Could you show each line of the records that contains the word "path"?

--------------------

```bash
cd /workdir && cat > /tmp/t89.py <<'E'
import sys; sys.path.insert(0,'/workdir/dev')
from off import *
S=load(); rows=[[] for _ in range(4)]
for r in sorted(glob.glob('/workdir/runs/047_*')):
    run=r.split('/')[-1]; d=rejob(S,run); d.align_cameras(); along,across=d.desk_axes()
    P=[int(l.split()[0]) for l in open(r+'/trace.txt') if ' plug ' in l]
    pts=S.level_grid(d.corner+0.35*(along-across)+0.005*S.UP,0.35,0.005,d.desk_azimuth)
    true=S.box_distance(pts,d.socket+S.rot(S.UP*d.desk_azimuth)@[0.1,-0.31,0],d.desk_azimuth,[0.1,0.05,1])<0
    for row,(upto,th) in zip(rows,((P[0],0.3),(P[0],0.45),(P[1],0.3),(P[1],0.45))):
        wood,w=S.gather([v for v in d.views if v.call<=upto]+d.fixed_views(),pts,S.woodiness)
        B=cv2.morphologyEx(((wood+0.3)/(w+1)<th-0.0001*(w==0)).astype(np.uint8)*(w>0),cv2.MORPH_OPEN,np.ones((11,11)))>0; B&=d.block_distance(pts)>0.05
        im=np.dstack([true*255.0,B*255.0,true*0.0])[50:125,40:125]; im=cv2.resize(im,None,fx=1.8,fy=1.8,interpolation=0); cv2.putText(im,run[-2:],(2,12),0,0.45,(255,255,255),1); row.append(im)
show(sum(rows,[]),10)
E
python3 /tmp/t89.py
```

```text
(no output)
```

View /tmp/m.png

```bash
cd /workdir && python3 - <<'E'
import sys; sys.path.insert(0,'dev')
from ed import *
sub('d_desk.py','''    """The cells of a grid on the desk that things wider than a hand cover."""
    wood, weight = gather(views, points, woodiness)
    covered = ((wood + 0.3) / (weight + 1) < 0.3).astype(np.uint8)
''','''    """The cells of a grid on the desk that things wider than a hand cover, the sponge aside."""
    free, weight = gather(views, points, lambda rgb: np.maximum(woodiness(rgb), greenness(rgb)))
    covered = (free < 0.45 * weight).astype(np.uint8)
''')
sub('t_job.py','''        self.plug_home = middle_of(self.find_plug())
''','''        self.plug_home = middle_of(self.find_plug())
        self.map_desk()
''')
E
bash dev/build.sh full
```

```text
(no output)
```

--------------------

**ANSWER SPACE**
import sys; sys.path.insert(0,'/workdir/dev')
import sys; sys.path.insert(0,'dev')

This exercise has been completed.